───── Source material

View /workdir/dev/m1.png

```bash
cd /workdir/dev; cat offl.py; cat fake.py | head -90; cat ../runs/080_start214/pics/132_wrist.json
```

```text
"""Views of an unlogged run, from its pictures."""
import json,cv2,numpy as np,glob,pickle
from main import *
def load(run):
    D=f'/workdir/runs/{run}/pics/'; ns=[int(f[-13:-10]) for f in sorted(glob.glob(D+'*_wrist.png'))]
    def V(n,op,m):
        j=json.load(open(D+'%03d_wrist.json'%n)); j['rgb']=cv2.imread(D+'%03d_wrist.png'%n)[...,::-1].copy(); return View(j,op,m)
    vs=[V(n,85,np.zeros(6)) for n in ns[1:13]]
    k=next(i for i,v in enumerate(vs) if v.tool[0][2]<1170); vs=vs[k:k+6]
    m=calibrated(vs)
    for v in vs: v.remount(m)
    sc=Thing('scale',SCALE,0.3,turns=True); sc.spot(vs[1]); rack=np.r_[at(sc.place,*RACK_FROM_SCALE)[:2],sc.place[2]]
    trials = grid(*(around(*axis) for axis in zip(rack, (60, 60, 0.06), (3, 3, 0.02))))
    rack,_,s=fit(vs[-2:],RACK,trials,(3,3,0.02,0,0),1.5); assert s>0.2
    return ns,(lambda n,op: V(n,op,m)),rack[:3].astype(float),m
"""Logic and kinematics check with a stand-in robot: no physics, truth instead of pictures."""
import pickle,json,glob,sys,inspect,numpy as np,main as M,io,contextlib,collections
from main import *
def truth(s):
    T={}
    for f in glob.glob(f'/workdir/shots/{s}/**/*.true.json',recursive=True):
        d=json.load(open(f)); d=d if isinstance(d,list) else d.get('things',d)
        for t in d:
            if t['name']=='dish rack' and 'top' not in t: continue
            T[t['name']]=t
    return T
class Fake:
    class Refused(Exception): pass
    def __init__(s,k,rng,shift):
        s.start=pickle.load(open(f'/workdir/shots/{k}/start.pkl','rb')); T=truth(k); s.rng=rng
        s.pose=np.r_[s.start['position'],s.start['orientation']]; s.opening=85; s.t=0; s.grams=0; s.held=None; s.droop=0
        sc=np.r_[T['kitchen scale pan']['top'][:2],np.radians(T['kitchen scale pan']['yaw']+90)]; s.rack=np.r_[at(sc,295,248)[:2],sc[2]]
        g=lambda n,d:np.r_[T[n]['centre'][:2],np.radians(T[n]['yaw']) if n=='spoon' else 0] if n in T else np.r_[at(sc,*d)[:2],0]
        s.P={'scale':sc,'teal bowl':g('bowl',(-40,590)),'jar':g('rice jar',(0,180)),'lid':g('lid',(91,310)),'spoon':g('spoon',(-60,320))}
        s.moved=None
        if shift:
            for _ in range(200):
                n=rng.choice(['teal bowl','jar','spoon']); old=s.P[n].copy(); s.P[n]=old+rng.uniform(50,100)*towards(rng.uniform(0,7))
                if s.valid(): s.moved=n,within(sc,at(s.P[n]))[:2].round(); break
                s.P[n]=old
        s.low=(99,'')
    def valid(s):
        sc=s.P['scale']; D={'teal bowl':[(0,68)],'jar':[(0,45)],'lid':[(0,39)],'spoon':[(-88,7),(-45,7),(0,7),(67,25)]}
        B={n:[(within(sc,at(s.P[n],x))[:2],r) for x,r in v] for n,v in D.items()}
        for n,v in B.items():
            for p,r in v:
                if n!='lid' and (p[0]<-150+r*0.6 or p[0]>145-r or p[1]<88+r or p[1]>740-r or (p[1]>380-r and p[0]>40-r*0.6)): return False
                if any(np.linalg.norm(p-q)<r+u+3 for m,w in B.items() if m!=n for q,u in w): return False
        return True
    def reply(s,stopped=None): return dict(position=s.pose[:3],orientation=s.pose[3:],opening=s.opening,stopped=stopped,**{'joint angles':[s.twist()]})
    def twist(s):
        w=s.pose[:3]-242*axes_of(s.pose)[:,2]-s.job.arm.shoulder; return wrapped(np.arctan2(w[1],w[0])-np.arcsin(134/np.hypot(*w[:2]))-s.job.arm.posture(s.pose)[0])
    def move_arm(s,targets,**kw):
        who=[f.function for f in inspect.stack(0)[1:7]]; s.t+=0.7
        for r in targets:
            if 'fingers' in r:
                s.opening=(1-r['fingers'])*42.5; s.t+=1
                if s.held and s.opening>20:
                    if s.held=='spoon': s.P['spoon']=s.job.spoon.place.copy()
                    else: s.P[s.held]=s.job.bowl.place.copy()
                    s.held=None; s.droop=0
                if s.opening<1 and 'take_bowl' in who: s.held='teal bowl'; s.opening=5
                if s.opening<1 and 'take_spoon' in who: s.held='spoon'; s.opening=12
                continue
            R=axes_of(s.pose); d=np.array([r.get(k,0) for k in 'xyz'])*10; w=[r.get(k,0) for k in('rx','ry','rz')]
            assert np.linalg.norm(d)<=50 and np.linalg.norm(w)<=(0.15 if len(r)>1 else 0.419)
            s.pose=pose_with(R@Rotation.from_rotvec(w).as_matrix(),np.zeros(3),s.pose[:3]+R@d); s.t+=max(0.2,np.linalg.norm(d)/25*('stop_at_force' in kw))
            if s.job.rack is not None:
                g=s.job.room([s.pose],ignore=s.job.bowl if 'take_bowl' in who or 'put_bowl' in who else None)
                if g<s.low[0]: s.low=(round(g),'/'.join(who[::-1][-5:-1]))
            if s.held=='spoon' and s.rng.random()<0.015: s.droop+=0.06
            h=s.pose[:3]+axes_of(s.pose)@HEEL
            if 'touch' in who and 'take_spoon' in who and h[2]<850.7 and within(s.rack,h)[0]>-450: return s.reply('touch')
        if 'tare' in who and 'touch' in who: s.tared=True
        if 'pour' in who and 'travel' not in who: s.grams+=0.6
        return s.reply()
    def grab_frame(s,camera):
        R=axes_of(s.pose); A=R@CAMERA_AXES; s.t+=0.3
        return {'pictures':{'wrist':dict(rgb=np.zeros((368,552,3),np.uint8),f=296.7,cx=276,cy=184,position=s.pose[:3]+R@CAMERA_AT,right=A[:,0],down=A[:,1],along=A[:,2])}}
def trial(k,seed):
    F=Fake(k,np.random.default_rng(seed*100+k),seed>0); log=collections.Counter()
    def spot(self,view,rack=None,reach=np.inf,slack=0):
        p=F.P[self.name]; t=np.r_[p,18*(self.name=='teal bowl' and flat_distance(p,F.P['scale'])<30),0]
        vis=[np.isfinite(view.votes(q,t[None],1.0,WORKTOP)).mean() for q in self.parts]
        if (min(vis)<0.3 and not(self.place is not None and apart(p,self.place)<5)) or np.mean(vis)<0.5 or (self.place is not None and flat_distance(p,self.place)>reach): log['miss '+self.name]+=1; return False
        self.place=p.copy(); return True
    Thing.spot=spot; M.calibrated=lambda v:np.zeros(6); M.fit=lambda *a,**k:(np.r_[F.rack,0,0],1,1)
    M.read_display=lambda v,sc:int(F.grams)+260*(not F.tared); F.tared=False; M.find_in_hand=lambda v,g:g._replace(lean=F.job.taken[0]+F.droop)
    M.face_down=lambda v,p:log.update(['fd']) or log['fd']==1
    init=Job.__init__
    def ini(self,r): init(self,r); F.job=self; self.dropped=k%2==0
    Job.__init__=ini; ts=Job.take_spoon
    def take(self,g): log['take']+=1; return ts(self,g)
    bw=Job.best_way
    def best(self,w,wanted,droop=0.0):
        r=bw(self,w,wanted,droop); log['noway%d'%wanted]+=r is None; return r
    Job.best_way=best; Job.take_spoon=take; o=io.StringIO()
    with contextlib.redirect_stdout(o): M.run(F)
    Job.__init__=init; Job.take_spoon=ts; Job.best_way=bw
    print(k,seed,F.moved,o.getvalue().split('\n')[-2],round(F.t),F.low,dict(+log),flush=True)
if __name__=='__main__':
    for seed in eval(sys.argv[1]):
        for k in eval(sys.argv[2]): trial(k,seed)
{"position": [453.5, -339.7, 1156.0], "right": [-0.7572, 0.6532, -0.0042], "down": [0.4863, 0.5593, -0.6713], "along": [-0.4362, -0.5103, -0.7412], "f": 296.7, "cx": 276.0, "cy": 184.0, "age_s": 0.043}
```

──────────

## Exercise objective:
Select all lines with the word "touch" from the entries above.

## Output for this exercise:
            if 'touch' in who and 'take_spoon' in who and h[2]<850.7 and within(s.rack,h)[0]>-450: return s.reply('touch')
        if 'tare' in who and 'touch' in who: s.tared=True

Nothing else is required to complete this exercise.